12 septembre 1996 |
Un diplôme universitaire de premier cycle devrait-il être
exigé pour devenir enquêteur à la Sûreté
du Québec et dans tous les corps de police municipaux? La question
mérite réflexion, surtout si l'acquisition de ce même
diplôme permet aux personnes concernées de mieux faire leur
travail, estiment des membres de la communauté universitaire interrogés
à ce propos.
«Les universités ne peuvent pas se défiler devant une
telle hypothèse, commente le doyen de la Faculté de droit,
André C. Côté. Il serait intéressant qu'une plate-forme
soit créée par l'intermédiaire du milieu policier pour
connaître les besoins éventuels de formation. Personnellement,
je verrais très bien l'implantation d'un programme de perfectionnement
sous forme de certificat, par exemple. Ce programme pourrait comporter des
éléments de formation juridique, psychologique et scientifique.»

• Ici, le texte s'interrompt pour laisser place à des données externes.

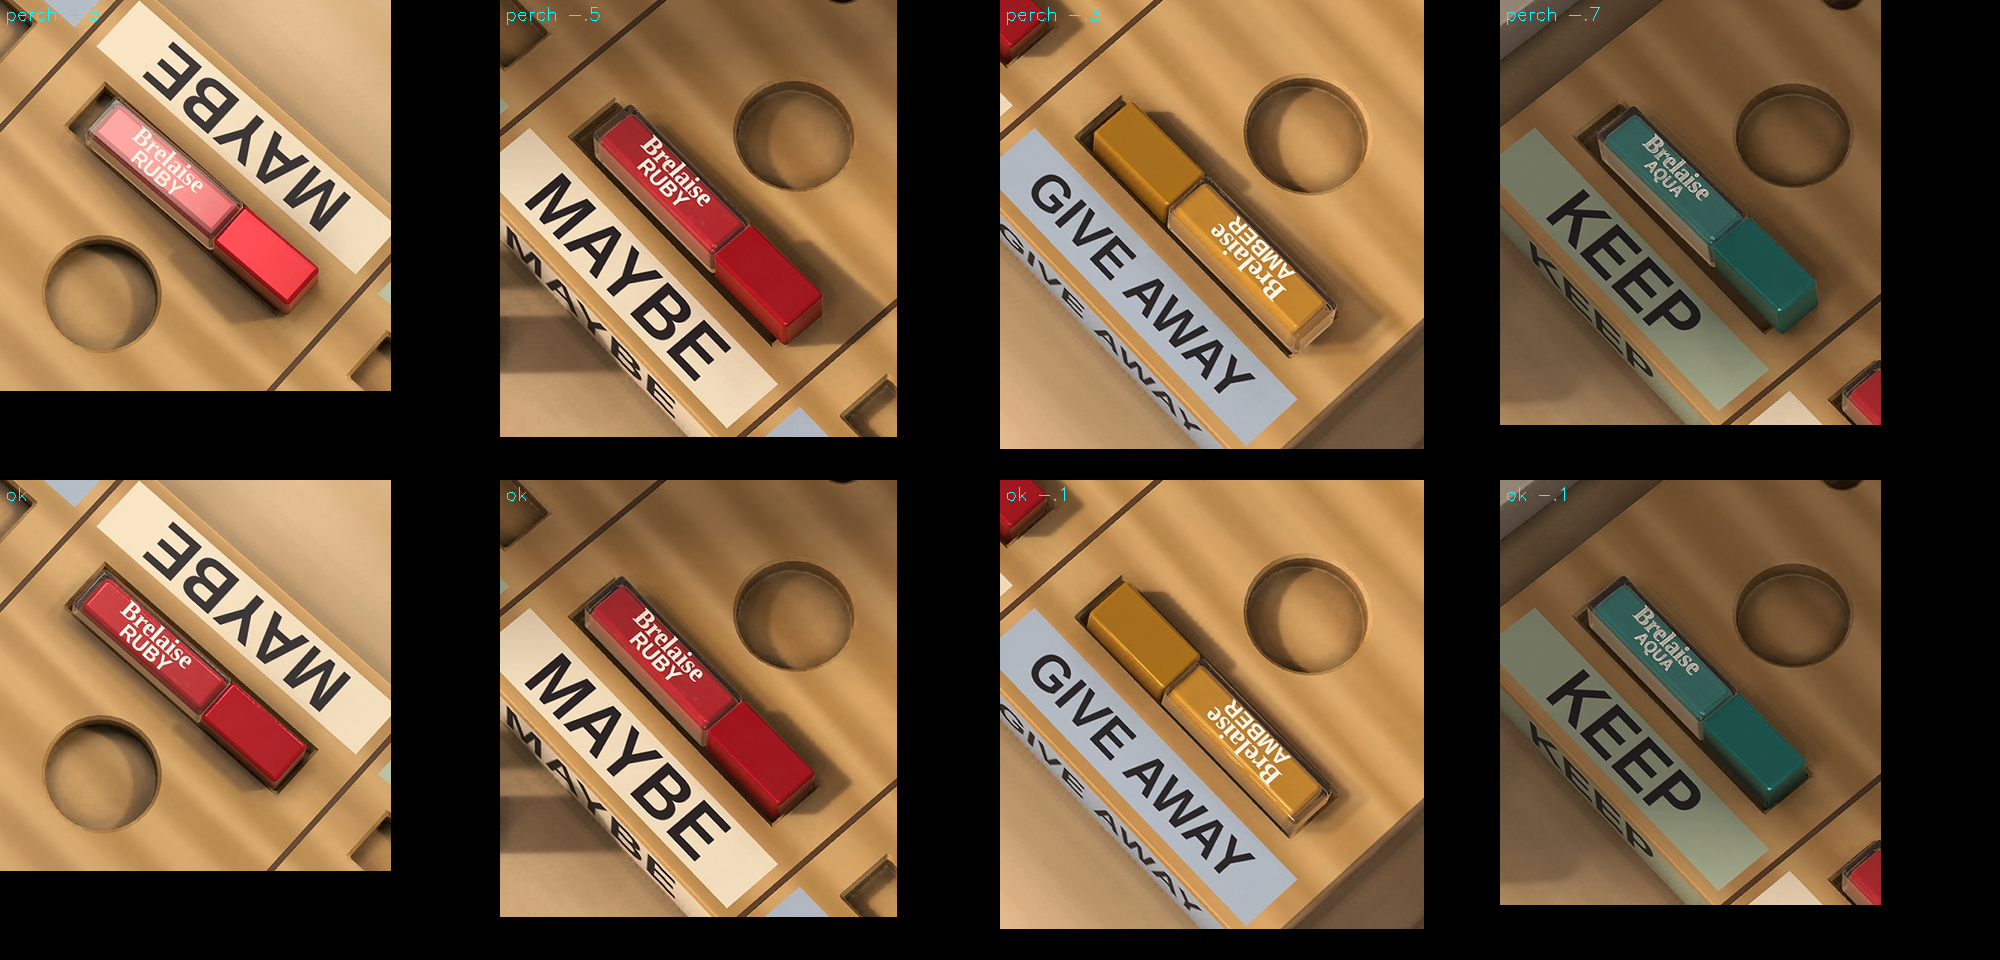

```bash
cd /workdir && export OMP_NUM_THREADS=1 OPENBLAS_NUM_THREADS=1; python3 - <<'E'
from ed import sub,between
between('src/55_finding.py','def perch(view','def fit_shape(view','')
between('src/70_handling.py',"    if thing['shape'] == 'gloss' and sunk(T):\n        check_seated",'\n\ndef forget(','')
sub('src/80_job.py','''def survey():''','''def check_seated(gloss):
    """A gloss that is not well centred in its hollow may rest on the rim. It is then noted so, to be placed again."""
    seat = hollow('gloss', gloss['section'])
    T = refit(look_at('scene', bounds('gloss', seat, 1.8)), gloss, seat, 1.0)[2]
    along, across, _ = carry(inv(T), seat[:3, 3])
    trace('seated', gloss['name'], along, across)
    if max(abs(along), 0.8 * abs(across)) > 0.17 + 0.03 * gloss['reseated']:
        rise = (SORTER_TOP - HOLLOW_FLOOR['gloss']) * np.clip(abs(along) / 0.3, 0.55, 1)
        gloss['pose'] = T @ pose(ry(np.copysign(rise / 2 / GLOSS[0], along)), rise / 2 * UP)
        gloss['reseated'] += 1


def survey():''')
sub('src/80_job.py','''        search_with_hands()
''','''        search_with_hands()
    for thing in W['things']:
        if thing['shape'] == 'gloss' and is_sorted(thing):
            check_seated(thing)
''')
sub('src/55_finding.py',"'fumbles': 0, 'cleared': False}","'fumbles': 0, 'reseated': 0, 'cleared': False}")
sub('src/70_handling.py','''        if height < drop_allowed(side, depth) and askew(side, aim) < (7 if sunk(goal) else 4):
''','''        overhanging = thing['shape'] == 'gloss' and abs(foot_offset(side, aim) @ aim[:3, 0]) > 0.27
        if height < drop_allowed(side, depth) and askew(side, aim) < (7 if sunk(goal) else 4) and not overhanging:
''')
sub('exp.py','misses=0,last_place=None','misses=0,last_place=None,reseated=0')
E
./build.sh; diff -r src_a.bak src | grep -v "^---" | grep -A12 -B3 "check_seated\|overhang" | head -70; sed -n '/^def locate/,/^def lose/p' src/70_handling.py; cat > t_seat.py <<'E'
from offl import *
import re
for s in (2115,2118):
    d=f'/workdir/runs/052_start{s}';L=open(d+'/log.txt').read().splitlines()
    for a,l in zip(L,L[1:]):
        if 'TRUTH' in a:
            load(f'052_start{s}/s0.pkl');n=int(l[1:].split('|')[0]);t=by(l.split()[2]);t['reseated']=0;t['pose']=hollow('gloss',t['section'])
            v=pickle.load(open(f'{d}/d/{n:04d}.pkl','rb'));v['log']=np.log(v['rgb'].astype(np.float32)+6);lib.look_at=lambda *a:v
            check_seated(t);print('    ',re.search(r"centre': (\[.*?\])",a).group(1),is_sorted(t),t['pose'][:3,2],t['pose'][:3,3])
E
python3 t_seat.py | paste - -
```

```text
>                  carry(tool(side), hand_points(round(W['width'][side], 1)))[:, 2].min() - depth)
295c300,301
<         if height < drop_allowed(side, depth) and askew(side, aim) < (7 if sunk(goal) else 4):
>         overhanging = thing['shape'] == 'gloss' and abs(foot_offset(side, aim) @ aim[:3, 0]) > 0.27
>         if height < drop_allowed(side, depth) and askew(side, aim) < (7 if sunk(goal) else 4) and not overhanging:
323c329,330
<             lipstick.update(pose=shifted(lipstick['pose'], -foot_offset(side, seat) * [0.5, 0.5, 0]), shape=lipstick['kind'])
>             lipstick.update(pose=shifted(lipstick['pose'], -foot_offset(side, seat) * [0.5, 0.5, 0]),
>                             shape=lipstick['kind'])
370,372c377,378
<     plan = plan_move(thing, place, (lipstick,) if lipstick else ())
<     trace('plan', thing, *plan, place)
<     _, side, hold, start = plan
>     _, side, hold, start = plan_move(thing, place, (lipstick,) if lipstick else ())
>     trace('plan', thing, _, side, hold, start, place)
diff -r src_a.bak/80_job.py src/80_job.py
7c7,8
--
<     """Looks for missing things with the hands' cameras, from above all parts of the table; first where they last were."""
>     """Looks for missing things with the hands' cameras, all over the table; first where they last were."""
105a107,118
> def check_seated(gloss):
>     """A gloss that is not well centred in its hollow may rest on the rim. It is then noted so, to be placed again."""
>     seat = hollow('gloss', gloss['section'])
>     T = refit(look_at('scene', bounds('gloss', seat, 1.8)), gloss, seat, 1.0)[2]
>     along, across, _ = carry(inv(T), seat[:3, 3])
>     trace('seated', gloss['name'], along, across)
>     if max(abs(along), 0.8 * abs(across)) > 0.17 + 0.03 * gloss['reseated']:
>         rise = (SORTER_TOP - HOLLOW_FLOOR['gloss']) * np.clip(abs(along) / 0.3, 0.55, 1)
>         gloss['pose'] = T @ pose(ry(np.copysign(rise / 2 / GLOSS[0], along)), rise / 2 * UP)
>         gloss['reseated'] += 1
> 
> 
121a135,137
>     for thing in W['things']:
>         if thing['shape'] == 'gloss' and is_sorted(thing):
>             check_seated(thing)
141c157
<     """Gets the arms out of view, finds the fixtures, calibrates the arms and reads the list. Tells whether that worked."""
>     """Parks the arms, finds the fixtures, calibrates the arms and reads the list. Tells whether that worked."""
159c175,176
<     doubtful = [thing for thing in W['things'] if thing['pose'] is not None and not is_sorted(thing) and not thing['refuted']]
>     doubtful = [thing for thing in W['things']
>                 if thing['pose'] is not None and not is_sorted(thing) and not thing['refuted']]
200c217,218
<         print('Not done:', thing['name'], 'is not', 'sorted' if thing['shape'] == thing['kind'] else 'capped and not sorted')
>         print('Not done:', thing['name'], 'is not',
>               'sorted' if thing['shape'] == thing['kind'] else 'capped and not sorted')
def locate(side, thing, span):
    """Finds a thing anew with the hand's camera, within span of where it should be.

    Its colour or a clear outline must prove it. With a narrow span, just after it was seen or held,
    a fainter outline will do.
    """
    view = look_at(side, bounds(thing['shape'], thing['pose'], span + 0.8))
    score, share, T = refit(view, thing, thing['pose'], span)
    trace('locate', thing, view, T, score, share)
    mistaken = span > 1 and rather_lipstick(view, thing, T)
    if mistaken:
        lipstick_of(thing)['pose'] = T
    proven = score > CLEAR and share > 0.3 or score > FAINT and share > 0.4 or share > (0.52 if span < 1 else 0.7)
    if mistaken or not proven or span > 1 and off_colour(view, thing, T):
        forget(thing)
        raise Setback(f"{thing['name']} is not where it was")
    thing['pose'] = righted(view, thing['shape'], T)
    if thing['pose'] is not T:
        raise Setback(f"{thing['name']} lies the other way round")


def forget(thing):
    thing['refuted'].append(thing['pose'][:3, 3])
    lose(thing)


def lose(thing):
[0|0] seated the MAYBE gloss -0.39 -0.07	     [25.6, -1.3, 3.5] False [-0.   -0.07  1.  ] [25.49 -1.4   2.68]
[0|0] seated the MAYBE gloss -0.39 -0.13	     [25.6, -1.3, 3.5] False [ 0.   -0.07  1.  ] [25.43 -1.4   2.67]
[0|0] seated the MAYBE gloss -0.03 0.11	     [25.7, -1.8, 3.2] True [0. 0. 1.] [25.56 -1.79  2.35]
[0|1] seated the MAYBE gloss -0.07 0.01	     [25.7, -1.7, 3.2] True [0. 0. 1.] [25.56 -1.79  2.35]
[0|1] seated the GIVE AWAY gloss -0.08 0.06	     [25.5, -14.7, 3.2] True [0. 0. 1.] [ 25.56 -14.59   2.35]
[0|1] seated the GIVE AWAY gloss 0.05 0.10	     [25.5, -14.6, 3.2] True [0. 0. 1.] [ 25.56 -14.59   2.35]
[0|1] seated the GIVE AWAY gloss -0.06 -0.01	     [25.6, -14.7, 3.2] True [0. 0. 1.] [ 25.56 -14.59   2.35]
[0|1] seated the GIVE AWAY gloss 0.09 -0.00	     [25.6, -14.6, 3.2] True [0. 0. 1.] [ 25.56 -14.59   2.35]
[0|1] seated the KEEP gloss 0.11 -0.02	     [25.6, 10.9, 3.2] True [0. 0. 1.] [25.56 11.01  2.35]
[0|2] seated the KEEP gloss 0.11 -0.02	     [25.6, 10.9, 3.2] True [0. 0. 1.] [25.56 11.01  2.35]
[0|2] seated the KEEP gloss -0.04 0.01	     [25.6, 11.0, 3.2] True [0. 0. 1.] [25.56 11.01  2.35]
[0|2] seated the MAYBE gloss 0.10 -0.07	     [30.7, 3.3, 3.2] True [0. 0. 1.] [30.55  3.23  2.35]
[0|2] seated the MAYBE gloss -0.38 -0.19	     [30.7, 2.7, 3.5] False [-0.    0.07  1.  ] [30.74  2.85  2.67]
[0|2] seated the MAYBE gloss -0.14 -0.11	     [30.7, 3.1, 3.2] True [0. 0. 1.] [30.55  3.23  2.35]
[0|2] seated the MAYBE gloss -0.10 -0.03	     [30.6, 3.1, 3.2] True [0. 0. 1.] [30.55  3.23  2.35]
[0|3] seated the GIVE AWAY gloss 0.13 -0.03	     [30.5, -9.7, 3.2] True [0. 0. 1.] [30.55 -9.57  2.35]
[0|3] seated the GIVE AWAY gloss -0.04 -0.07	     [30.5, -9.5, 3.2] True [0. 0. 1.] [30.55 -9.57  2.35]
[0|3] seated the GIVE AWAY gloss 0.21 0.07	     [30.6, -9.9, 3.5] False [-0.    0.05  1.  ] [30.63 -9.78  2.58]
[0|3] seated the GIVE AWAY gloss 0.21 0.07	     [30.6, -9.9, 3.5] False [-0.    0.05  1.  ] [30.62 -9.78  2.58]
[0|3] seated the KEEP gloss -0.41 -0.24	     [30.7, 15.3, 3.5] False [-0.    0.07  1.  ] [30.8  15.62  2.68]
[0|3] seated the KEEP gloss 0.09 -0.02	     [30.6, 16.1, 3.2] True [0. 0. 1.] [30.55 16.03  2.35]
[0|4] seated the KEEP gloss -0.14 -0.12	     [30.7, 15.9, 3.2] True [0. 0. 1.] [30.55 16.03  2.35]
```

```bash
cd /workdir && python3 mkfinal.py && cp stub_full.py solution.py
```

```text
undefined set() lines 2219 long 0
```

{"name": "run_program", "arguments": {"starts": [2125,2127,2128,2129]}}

On sait qu'un groupe de travail (externe au milieu universitaire) chargé
d'examiner les pratiques en matière d'enquêtes criminelles
au sein des corps de police du Québec recommandait récemment
que le ministère de la Sécurité publique établisse
le diplôme universitaire comme exigence minimale pour devenir enquêteur
à la Sûreté du Québec et dans tous les corps
de police municipaux. Dirigé par l'avocat Jacques Bellemare, le groupe
favorise un remaniement de la sélection et de la formation des enquêteurs,
en plus de proposer une nouvelle manière de procéder dans
le déroulement des enquêtes criminelles.
Un «plus» de toute façon
«Plus les personnes sont formées et plus elles sont susceptibles
d'être à la hauteur de la situation au travail», note
pour sa part Lise Darveau-Fournier, doyenne de la Faculté des sciences
sociales. À l'instar d'André C. Côté, elle croit
à la nécessité de procéder à une étude
des besoins, en interaction avec le milieu policier, si l'idée de
mieux armer nos enquêteurs - intellectuellement s'entend - faisait
son chemin dans notre université. Dans une telle éventualité,
la doyenne préconiserait une formation multidisciplinaire comprenant
des cours de sociologie, de psychologie, de droit et de science politique.
Des techniques à repenser
Selon Germain Trottier, criminologue et professeur à l'École
de service social, il est important que non seulement les enquêteurs,
mais aussi les policiers, possèdent certaines connaissances sur les
valeurs culturelles des gens des quartiers où ils sont en poste.
«Prenons le cas d'un jeune Haïtien pris en défaut qui se
fait traiter de "baveux" par le policier parce qu'il garde la
tête baissée devant lui. Si le policier en question savait
que le jeune a appris, dans sa culture, à ne pas regarder le parent
ou un supérieur en face, c'est-à-dire à ne pas défier
l'autorité, les choses se passeraient parfois autrement.»
Faut-il pour autant exiger de l'enquêteur ou du policier qu'il fasse
ses classes à l'université avant d'être «relâché»
dans la société? Théoriquement parlant, il serait souhaitable
qu'une formation en droit ou en sociologie soit appliquée, indique
Germain Trottier. La formation actuellement offerte aux futurs policiers
dans les cegeps est trop axée sur les techniques, négligeant
des aspects importants comme la psychologie de la persuasion et la tolérance.
C'est peut-être par là qu'il faudrait commencer.»